Les bureaucrates de la FDS ne se contentent pas de leur argument d’incompatibilité de forum intellectuel sur l’université avec l’activité d’enseignement universitaire ; ils divisent l’UEH en autant de caciquats qu’il y a d’entités à l’UEH : « Par ailleurs, ce Conseil ne prend pas en considération l’organisation d’activités étudiantes extra-académiques que si elles sont introduites et coordonnées par l’association des étudiants de la Faculté des Sciences ». Autrement dit, seuls ces derniers peuvent utiliser l’espace de la FDS qui est pourtant, une entité de l’UEH, ne jouissant donc d’aucune autonomie institutionnelle. Qui l’aurait cru ? Hier, on revendiquait ensemble la démocratie universitaire ; aujourd’hui, on instaure la bureaucratie facultaire. Les étudiantes et étudiants de la Lutte Etudiante viennent de quel caciquat universitaire ? Des caciques ont décidé qu’ils sont des universitaires d’un autre Etat !

Le bureaucratisme et le caciquisme ne sont pas des formes exclusives de la gestion à la Faculté des Sciences. A la Faculté des Sciences Humaines, le propriétaire ferme boutique quand cela l’arrange ; il interdit la vente de cours à des professeurs auxquels il porte ombrage. Il vient de fermer les bureaux-comptoirs où des « commis-professeurs » vendaient en particulier à des étudiants-consommateurs, des « connaissances-marchandises » qu’ils devaient livrer pour leur reproduction, et ceci, sans avoir préalablement informé le marché. Il a décrété que des professeurs n’enseignant pas à la FASCH, perdent leur droit d’accompagner des étudiants à la réalisation de mémoire, tandis qu’il reconnaît ce droit à des professeurs étrangers d’université étrangère. Encore s’agit-il d’un exemple de division qui identifie les autres en vue de travailler à la reproduction du fétichisme universitaire !

Par ailleurs, il utilise des recettes de la Faculté-boutique à des dépenses jugées payantes dans sa stratégie d’exclusion de professeurs qui s’opposent à la réification de connaissances.
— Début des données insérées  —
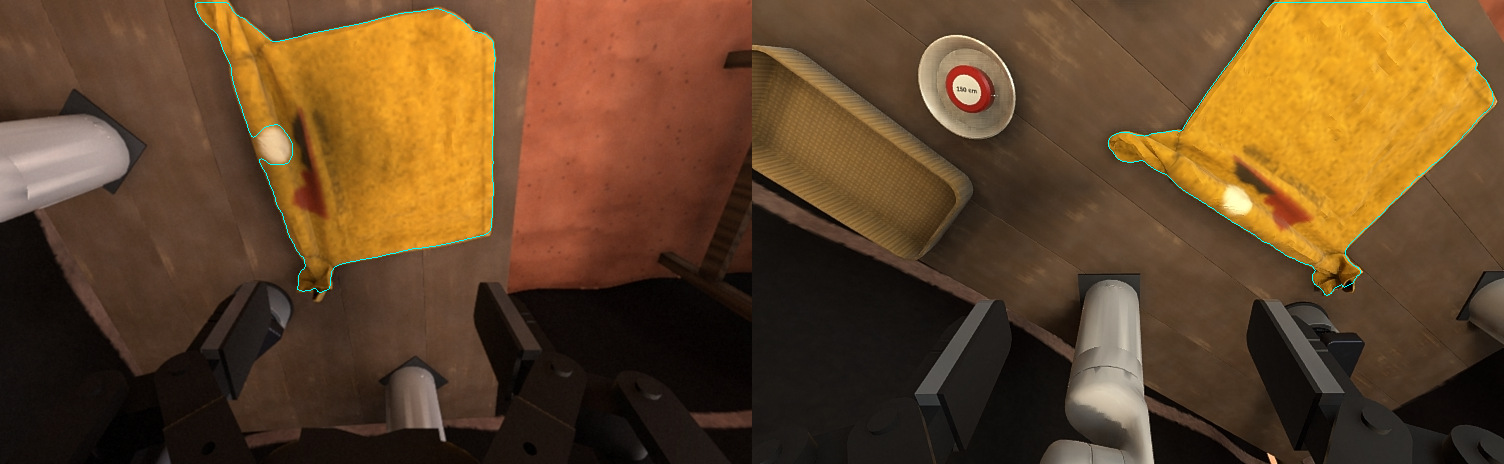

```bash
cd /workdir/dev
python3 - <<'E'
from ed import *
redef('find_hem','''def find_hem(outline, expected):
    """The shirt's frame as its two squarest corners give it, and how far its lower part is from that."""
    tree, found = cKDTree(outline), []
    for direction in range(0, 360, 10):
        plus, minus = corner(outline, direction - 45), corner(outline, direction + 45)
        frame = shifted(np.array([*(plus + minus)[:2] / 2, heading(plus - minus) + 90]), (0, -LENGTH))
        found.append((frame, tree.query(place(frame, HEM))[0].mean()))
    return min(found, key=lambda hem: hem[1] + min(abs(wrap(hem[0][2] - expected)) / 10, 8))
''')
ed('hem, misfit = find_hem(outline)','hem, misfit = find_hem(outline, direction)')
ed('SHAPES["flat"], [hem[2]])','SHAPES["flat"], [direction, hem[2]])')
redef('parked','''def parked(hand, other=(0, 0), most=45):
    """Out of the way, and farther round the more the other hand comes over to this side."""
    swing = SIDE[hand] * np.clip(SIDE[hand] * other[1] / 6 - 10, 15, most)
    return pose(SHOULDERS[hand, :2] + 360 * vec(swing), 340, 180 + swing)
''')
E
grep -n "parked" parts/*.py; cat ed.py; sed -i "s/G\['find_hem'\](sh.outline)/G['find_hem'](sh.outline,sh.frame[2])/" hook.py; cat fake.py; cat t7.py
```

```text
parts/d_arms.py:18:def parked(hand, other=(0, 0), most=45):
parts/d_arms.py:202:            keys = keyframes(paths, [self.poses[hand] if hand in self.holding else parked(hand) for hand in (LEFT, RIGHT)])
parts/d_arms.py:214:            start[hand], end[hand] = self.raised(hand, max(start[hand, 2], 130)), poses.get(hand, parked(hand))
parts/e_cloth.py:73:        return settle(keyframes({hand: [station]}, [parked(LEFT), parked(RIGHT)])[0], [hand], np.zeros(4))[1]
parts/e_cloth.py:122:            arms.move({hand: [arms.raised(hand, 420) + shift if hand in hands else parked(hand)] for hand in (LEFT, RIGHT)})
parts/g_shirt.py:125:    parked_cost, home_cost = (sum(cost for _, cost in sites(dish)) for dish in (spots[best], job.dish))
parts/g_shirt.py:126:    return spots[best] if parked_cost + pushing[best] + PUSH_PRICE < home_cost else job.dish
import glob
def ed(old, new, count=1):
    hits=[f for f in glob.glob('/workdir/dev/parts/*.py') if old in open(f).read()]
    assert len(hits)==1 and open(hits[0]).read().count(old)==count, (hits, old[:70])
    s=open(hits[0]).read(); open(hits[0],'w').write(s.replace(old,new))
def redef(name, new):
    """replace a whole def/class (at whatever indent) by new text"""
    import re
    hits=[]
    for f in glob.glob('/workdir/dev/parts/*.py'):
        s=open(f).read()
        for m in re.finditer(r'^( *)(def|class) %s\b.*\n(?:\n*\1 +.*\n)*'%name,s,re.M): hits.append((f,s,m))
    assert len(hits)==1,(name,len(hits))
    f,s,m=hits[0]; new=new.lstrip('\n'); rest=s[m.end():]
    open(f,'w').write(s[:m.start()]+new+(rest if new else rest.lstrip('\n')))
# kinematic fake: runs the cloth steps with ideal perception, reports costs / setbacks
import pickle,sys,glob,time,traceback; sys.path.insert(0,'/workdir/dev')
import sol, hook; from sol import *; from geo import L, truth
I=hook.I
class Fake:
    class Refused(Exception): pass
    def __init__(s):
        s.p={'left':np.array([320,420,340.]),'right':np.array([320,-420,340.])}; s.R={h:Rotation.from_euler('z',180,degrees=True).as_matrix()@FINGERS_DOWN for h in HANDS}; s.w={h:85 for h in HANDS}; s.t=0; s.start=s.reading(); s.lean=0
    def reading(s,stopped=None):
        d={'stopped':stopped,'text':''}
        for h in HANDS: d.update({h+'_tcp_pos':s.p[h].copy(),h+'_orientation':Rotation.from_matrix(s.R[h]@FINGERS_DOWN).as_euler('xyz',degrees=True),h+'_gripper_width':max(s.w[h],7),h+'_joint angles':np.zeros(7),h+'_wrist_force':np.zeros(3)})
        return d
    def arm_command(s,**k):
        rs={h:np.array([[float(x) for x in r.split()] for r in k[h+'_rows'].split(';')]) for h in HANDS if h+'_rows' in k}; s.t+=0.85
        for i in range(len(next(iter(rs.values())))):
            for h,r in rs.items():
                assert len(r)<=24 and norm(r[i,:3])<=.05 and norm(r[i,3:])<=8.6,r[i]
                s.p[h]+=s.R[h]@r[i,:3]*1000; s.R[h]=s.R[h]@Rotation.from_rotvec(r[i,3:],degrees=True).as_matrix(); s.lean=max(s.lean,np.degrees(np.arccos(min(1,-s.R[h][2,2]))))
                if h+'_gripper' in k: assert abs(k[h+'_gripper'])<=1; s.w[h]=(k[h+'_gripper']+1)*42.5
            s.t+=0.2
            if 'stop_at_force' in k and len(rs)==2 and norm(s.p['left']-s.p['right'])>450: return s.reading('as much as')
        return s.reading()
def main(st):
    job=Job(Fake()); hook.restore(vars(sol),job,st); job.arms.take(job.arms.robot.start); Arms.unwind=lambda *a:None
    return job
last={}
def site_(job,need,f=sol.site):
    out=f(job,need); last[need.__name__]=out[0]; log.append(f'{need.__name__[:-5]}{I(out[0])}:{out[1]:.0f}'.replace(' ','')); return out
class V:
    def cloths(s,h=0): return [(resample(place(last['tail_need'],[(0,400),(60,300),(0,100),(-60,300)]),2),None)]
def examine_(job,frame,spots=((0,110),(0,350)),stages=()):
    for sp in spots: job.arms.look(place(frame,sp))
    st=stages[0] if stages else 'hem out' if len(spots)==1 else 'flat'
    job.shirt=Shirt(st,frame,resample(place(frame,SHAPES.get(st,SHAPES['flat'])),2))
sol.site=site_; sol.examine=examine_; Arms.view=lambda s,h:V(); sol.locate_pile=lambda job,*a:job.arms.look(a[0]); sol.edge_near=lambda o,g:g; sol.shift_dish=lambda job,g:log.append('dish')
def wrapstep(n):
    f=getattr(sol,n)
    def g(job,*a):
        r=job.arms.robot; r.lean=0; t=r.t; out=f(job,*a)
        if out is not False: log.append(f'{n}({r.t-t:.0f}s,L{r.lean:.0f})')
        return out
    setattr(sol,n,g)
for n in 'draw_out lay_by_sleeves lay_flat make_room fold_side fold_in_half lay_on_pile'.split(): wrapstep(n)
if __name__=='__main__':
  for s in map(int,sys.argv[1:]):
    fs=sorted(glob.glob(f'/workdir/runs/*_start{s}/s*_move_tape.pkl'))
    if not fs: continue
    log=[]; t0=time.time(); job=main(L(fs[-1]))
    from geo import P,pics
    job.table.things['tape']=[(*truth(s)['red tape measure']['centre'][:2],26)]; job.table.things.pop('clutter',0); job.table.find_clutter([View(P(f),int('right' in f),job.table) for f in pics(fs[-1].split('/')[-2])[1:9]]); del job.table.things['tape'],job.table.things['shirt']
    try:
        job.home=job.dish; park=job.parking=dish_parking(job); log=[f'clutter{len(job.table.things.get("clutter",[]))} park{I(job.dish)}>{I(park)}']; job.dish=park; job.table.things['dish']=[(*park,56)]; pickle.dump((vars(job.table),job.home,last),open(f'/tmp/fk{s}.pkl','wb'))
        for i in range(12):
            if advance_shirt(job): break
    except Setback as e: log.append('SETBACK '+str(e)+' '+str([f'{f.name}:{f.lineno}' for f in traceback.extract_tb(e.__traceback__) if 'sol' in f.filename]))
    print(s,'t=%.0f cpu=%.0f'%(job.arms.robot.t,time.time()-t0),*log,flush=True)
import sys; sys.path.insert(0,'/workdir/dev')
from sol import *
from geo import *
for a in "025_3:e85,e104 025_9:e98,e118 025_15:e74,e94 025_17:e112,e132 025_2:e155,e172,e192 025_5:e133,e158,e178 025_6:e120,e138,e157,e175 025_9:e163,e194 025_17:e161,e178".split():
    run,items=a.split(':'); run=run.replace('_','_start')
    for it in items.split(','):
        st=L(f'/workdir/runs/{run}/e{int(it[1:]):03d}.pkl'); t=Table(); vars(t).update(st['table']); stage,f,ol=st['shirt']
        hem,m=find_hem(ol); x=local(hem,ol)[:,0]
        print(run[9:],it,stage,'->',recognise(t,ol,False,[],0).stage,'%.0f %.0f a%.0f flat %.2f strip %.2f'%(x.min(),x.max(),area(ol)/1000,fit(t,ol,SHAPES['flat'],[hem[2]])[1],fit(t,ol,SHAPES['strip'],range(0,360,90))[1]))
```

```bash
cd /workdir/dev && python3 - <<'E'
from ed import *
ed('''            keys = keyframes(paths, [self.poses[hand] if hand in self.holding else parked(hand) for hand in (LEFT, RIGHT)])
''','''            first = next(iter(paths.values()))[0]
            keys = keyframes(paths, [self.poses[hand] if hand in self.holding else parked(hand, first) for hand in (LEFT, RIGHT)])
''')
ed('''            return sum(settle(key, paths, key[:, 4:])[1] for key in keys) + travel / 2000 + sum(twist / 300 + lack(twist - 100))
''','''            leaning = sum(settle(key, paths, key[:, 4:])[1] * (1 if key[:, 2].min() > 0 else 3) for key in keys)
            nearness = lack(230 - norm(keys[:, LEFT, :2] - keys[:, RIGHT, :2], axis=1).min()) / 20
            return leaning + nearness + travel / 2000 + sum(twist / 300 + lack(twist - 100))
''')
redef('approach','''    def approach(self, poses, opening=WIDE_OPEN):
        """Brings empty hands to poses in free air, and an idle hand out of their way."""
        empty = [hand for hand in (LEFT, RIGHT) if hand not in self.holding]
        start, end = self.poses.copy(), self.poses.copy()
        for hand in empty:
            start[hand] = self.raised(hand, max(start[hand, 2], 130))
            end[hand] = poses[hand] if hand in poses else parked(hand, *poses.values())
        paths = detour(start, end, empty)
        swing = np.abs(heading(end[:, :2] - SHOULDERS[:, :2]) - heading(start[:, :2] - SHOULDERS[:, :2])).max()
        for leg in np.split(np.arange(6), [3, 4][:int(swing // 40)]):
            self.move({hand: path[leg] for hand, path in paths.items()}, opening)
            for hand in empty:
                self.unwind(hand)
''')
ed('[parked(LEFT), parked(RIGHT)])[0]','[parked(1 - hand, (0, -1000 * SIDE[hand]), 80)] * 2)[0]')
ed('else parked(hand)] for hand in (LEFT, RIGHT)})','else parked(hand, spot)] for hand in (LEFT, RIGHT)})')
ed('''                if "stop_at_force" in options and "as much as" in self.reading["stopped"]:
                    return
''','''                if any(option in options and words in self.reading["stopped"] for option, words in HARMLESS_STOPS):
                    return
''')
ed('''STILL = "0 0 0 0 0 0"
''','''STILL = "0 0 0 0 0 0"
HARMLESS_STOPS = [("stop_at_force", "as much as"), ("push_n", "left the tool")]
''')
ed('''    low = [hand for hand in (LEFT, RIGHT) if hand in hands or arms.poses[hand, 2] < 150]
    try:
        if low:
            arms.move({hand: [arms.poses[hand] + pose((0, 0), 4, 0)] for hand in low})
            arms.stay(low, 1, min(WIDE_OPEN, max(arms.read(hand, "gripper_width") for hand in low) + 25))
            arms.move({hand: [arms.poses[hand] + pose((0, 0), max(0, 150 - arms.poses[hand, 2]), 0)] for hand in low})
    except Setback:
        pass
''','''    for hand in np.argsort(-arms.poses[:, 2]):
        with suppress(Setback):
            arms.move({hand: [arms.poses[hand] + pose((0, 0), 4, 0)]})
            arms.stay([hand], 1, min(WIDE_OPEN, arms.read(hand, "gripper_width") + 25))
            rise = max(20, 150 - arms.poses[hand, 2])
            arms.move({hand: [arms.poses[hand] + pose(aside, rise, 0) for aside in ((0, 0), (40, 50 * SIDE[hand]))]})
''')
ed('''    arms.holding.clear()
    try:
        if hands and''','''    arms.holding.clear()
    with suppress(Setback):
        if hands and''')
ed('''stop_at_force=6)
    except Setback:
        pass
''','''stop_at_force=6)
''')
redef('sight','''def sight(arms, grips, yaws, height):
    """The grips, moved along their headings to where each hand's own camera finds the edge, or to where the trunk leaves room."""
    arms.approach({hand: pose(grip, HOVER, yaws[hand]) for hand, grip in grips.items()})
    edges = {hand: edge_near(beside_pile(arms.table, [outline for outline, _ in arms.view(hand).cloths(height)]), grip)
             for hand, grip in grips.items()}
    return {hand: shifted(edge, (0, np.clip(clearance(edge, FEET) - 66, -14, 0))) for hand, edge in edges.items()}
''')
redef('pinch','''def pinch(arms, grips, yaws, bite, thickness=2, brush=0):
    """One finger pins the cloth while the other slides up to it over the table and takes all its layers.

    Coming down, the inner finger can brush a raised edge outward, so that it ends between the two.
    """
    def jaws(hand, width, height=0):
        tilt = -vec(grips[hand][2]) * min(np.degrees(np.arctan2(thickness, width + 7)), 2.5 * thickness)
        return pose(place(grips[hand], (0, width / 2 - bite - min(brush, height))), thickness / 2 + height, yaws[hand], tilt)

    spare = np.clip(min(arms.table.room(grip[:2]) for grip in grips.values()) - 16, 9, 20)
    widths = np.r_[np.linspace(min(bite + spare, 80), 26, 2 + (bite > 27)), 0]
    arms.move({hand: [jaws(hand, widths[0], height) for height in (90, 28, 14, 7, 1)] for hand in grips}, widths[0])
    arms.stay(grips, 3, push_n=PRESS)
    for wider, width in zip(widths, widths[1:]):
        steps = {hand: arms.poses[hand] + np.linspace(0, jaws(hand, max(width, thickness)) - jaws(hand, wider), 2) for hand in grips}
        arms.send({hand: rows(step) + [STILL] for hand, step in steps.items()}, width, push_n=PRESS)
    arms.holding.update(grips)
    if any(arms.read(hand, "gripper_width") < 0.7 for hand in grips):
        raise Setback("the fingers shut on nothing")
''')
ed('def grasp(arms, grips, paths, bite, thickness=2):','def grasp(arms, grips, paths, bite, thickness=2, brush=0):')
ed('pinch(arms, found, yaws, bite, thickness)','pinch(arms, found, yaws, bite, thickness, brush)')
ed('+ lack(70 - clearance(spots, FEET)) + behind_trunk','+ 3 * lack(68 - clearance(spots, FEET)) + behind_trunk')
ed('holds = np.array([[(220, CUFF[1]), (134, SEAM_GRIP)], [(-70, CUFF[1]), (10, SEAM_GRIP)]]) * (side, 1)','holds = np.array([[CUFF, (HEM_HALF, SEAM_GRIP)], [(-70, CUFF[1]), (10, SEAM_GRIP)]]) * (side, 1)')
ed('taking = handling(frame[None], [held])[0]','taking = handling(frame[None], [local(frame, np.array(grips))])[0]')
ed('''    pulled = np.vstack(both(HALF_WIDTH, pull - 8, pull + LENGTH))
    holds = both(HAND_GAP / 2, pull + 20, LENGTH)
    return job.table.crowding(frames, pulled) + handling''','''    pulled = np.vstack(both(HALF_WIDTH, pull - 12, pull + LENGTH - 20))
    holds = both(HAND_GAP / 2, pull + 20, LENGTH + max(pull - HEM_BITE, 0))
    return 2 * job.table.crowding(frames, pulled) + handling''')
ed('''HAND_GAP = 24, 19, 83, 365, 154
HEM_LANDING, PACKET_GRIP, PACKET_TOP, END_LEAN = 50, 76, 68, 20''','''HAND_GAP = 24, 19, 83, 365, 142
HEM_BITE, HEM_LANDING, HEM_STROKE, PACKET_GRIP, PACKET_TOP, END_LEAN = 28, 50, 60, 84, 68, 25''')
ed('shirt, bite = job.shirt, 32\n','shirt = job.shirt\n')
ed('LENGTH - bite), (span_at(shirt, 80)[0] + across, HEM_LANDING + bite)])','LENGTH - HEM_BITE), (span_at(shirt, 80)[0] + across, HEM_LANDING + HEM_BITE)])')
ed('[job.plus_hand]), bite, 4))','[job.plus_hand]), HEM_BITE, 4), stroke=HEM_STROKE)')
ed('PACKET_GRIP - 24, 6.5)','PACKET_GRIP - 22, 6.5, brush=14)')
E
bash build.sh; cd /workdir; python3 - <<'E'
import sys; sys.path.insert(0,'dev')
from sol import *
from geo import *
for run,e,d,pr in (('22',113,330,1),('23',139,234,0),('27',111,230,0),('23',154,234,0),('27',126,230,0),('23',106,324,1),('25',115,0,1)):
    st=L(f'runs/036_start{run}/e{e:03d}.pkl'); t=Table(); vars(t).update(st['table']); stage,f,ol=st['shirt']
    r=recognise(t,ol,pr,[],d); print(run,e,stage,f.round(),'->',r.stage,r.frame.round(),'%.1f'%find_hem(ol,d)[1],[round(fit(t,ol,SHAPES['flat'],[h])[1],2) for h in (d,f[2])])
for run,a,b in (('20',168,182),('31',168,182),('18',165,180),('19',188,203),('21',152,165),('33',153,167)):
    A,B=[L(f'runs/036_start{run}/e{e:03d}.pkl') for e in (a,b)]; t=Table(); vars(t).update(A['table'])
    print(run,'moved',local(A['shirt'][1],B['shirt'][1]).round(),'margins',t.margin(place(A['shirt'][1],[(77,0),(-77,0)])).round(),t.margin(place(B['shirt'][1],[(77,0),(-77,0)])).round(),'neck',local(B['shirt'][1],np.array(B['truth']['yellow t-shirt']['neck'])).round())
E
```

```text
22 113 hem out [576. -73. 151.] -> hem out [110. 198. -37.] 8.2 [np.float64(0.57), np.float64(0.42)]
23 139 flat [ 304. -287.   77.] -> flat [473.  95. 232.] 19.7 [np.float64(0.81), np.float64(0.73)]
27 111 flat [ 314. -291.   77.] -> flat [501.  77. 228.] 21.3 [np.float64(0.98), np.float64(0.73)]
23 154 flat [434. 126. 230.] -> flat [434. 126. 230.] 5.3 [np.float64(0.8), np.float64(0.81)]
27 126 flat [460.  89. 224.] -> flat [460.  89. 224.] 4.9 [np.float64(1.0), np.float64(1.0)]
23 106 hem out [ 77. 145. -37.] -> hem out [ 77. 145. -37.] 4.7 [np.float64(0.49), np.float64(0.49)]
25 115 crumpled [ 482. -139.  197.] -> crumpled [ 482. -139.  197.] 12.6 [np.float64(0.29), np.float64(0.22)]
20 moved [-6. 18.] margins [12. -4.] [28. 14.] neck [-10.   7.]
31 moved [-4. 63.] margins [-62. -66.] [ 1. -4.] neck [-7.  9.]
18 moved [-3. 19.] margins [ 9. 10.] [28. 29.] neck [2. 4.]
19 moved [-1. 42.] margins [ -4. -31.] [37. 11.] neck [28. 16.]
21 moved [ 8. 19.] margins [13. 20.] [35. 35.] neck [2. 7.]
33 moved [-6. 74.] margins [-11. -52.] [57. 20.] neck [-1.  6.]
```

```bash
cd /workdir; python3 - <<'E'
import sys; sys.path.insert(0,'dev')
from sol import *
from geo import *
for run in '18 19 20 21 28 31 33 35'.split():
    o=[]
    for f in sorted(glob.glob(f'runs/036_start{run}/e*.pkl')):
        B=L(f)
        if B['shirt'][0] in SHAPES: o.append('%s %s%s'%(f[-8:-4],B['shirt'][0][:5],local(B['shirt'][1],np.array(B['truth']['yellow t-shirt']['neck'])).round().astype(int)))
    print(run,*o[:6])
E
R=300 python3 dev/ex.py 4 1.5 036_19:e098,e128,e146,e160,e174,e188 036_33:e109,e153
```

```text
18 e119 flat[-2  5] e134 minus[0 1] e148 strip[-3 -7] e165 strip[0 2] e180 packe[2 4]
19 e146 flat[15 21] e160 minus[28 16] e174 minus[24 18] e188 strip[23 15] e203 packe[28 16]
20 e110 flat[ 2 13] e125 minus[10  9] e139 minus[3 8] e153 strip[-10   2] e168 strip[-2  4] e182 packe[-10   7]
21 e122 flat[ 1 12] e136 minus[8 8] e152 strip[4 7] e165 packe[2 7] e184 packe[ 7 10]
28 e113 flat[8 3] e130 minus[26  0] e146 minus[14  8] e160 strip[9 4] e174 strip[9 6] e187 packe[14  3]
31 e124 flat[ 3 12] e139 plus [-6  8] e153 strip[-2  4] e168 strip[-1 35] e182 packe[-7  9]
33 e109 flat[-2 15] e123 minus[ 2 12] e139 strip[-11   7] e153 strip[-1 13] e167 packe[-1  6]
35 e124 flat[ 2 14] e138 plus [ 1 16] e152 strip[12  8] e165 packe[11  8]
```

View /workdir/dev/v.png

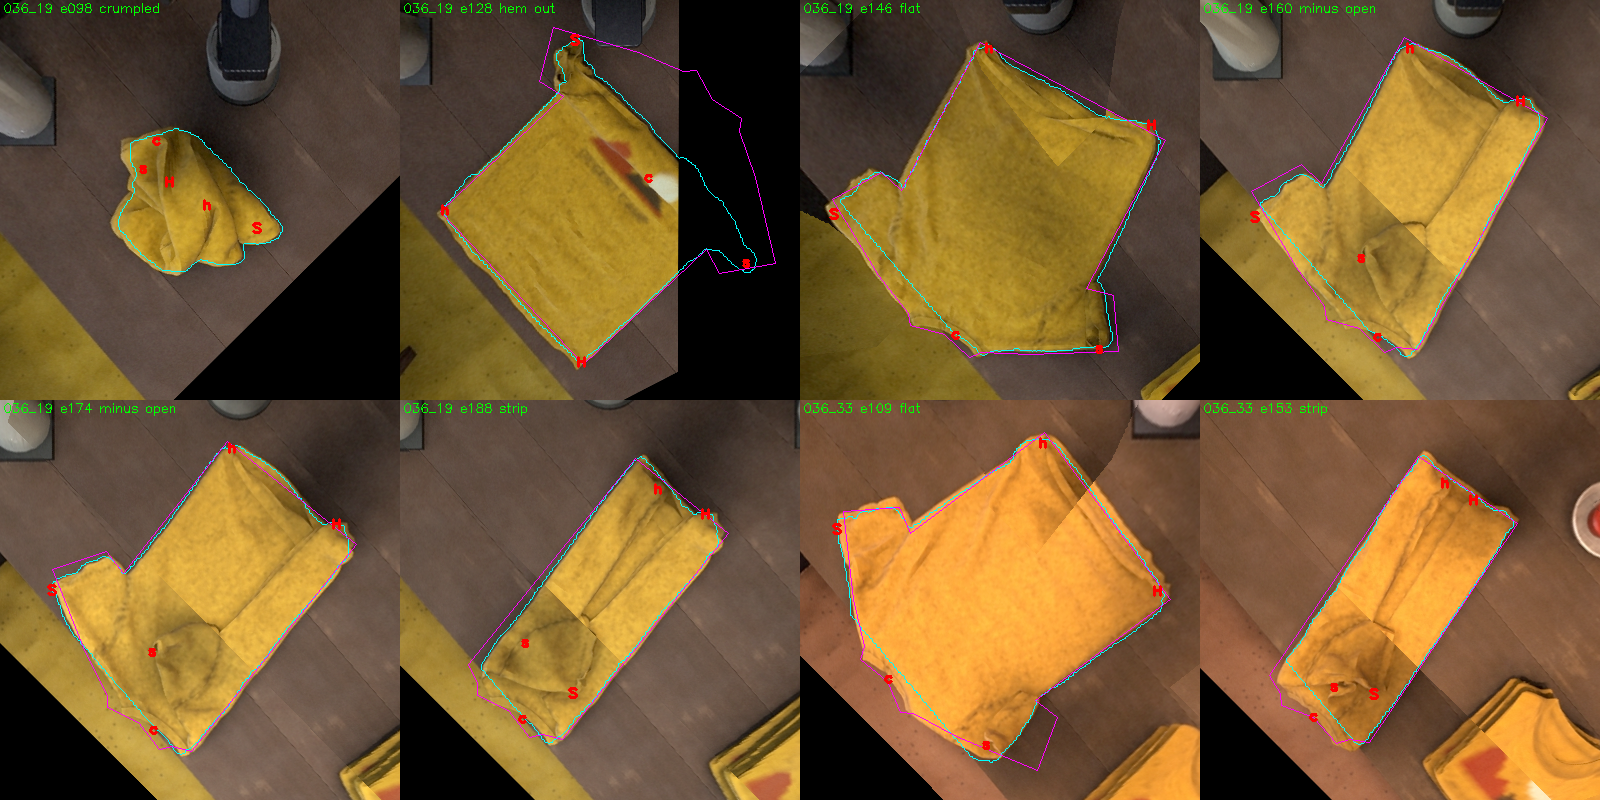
La Réforme de l’Université d’Etat d’Haïti doit donc viser à établir l’autorité du Rectorat et à réaliser l’unification institutionnelle de l’UEH, tout en aménageant des espaces de participation et de coopération entre les diverses entités de cette dernière. En ce sens, la réforme est une lutte contre la bureaucratisation de l’éducation universitaire et la survivance de la pratique sociale de cacique dans les facultés. Le processus de réforme doit résoudre le problème de l’autoritarisme et veiller à l’instauration des relations sociales émancipatrices dans la gestion universitaire. N’est-ce pas là , l’une des possibilités de réflexion à des centaines d’étudiants et professeurs, que pouvait offrir la tenue d’un forum sur la réforme à l’université, dans l’espace le plus grand de l’UEH qu’est l’Auditorium de la FDS ? L’Université d’Etat d’Haïti existe réellement, mais seulement à travers ses facultés ; cette constitution ne doit pas être séparée de cette existence. Cette dialectique fait de toutes les composantes de l’UEH, des acteurs à part entière dans la lutte pour la démocratisation des relations de pouvoir au sein de l’institution et de toutes ses entités. Au nom de la liberté académique et de l’égalité réelle d’accès à l’espace universitaire, nous revendiquons le droit d’utiliser les espaces facultaires à des débats, forums et colloques, quel que soit l’horizon politique des organisateurs.